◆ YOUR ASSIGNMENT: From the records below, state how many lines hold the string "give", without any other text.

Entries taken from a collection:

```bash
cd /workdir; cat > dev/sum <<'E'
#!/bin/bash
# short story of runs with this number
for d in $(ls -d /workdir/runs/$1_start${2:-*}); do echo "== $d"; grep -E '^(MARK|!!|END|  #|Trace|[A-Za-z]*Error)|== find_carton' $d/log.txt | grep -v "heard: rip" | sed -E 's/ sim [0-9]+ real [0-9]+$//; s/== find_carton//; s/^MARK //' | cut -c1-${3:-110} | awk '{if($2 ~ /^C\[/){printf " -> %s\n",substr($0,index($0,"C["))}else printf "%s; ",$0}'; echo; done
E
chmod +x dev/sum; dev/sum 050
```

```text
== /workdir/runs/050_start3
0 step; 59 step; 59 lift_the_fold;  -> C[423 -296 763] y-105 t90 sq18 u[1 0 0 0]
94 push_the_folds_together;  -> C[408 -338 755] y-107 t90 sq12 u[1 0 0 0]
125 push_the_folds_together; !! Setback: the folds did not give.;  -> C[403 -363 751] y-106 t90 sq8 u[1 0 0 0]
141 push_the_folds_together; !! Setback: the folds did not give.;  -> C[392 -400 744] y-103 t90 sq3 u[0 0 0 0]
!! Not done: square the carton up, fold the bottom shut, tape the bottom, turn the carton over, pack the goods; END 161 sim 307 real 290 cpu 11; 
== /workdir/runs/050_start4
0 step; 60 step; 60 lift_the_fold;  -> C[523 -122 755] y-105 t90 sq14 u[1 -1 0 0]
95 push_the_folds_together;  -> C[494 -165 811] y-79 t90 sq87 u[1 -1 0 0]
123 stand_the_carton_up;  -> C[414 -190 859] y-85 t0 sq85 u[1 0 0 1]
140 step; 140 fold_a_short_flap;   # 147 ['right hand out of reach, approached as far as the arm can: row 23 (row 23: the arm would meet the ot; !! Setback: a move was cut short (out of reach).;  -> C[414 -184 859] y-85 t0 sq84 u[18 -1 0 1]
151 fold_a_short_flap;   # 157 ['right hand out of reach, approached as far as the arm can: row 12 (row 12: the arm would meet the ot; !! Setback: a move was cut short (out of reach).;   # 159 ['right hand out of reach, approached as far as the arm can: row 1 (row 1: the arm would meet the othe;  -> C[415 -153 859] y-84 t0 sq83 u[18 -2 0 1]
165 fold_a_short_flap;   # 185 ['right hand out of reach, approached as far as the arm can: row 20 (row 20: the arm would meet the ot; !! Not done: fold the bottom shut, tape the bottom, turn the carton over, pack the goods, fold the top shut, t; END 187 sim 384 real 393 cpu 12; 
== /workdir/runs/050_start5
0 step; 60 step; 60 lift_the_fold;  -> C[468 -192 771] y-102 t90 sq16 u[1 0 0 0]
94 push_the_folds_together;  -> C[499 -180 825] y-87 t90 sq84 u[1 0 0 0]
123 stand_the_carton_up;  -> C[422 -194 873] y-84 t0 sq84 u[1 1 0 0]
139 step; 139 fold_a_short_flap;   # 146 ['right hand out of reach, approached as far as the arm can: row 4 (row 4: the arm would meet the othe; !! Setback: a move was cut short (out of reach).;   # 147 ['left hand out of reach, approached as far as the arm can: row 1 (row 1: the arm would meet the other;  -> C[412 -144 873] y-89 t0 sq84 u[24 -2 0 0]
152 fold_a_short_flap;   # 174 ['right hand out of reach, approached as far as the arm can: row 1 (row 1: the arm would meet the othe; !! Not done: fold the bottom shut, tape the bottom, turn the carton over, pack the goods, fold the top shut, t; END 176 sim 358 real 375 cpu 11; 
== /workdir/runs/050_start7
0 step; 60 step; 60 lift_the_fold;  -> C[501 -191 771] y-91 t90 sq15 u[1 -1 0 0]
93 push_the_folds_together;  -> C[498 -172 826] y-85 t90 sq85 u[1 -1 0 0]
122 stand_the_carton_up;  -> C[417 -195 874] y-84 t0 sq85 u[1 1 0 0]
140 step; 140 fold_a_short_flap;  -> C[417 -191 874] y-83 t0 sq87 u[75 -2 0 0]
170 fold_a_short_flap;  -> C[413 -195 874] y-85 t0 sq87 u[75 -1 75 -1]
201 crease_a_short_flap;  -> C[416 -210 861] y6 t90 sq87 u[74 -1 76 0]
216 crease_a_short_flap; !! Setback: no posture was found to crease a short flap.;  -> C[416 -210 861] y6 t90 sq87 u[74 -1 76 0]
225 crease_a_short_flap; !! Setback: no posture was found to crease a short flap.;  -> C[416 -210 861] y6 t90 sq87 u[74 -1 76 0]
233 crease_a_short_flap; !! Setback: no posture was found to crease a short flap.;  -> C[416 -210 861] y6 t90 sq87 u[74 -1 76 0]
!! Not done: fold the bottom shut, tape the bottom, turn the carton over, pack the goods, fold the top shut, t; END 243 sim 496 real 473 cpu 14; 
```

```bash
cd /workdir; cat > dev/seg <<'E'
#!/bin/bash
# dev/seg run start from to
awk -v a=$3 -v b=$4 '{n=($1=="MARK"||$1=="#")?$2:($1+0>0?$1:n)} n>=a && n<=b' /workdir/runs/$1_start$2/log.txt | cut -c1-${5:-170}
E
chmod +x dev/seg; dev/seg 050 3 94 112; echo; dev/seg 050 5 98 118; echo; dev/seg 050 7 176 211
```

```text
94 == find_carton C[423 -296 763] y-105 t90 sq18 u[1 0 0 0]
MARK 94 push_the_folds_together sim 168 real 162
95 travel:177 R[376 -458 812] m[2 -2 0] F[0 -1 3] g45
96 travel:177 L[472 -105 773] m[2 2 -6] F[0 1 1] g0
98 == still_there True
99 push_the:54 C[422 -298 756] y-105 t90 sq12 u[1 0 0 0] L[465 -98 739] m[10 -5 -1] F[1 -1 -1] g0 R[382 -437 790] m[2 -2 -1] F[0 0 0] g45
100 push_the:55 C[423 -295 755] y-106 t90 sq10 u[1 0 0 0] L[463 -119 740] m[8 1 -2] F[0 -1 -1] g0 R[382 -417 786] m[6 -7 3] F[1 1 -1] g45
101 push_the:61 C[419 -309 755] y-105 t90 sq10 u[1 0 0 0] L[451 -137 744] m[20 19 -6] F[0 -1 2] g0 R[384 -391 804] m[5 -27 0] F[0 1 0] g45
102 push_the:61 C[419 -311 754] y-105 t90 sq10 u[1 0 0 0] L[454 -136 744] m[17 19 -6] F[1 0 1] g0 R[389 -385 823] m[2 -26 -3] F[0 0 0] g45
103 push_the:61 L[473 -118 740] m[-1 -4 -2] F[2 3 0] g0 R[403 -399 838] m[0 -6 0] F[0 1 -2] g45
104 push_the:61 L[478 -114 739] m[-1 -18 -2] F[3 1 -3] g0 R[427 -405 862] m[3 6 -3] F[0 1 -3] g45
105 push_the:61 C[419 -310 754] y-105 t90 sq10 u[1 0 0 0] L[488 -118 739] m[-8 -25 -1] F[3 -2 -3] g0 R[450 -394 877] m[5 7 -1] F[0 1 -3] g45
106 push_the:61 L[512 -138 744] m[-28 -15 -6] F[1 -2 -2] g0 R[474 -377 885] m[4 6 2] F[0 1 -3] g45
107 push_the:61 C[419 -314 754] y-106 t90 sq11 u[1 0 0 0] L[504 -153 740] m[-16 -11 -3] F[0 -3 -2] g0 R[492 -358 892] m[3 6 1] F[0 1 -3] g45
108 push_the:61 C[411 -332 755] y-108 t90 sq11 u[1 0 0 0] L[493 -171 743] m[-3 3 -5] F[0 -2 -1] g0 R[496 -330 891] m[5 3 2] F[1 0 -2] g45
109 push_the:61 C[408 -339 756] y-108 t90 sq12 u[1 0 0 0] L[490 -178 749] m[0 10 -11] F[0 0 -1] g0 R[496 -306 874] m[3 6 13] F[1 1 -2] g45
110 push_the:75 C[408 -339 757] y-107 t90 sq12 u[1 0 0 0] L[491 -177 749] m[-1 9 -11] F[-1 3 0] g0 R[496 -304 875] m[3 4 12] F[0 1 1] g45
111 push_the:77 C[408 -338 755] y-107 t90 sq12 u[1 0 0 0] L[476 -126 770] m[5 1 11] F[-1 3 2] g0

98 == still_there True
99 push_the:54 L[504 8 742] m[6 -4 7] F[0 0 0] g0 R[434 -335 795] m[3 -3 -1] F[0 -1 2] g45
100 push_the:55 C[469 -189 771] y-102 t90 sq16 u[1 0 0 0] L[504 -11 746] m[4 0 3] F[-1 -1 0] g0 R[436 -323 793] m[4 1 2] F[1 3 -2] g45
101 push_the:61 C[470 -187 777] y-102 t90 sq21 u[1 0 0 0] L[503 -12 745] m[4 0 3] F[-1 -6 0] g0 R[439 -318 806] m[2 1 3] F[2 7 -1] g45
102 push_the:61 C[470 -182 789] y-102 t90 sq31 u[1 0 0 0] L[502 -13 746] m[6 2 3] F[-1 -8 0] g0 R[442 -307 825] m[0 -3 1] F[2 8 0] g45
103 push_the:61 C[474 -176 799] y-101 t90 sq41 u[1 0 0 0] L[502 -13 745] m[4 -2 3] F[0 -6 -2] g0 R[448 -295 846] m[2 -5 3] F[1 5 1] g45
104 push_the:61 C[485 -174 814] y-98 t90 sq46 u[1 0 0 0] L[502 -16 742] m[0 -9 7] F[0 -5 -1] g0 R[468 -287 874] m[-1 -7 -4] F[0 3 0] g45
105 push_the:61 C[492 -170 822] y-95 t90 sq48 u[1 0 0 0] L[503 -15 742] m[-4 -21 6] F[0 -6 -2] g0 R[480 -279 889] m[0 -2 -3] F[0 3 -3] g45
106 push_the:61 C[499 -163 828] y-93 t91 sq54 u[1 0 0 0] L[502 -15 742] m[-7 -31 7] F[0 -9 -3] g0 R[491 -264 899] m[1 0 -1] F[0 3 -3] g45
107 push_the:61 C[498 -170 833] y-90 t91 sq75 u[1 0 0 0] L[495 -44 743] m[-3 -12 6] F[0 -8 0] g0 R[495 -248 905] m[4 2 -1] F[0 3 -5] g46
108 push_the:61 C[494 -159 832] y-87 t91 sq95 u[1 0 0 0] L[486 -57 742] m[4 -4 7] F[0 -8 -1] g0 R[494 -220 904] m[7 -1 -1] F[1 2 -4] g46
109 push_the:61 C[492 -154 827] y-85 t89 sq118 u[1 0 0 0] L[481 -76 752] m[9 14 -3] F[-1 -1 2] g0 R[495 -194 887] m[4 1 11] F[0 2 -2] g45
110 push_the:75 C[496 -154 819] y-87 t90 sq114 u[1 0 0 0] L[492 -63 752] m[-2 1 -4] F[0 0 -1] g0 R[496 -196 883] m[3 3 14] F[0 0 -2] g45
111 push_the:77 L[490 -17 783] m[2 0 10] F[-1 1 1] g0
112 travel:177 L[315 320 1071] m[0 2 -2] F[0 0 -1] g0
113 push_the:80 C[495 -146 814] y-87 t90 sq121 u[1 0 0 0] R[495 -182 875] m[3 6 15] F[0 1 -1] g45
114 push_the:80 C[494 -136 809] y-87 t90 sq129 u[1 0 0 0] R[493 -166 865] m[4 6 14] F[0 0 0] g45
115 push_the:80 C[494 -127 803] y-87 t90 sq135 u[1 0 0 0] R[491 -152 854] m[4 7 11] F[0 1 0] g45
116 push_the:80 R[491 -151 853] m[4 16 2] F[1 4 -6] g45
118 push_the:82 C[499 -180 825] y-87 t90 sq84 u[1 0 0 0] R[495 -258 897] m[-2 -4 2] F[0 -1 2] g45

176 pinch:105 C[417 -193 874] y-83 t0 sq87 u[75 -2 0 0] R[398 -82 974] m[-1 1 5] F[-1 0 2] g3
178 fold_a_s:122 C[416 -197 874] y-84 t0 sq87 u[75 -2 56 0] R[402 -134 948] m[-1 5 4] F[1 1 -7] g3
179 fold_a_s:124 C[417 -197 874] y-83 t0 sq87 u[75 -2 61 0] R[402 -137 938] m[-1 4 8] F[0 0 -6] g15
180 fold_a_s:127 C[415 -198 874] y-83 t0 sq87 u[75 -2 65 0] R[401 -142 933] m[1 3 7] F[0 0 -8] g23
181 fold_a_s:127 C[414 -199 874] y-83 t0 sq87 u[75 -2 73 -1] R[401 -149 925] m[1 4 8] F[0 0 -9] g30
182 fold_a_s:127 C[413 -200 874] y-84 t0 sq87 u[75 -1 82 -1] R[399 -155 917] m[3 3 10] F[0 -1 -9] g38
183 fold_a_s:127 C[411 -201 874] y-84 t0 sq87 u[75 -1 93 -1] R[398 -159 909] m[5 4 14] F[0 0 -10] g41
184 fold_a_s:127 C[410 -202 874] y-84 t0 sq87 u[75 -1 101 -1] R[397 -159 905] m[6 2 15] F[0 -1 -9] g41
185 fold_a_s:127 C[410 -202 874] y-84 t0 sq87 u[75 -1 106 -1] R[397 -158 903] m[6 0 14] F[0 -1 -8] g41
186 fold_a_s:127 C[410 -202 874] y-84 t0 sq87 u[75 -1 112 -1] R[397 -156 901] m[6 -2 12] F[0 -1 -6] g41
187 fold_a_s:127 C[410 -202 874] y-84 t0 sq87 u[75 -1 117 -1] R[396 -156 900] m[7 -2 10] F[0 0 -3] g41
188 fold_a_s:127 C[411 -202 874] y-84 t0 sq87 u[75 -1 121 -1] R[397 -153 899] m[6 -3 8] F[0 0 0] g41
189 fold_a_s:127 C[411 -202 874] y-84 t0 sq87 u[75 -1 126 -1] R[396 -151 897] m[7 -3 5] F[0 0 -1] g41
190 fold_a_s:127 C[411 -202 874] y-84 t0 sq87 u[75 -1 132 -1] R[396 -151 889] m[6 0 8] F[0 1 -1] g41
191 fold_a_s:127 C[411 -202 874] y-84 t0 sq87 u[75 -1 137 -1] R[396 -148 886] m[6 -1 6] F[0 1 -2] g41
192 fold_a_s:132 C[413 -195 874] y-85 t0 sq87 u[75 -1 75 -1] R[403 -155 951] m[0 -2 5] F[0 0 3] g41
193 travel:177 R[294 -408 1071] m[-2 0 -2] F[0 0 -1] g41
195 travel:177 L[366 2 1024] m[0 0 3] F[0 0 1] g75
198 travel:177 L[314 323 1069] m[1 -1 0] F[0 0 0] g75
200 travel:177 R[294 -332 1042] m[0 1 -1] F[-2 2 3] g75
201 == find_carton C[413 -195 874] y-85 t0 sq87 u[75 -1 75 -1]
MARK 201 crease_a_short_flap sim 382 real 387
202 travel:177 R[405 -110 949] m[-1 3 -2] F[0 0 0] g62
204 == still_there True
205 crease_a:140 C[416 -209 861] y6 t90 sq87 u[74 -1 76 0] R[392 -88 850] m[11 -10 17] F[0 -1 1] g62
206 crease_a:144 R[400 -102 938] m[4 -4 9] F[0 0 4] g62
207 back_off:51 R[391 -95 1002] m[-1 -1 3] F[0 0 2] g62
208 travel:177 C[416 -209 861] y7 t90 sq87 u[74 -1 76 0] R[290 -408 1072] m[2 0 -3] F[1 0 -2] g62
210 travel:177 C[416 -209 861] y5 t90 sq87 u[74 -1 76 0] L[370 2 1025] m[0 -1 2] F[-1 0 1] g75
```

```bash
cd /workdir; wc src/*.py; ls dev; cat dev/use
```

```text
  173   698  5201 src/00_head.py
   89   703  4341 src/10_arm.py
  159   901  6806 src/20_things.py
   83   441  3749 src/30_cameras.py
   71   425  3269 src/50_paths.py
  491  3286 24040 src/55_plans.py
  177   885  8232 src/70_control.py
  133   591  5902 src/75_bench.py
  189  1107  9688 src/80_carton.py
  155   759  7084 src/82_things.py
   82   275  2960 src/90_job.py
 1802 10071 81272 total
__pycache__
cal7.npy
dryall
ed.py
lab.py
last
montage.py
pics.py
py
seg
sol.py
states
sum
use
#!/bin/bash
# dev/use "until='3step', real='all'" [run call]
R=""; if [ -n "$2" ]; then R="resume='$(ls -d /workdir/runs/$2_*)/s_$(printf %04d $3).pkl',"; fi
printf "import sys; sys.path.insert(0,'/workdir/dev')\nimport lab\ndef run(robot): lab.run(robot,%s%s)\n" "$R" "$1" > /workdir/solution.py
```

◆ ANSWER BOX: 2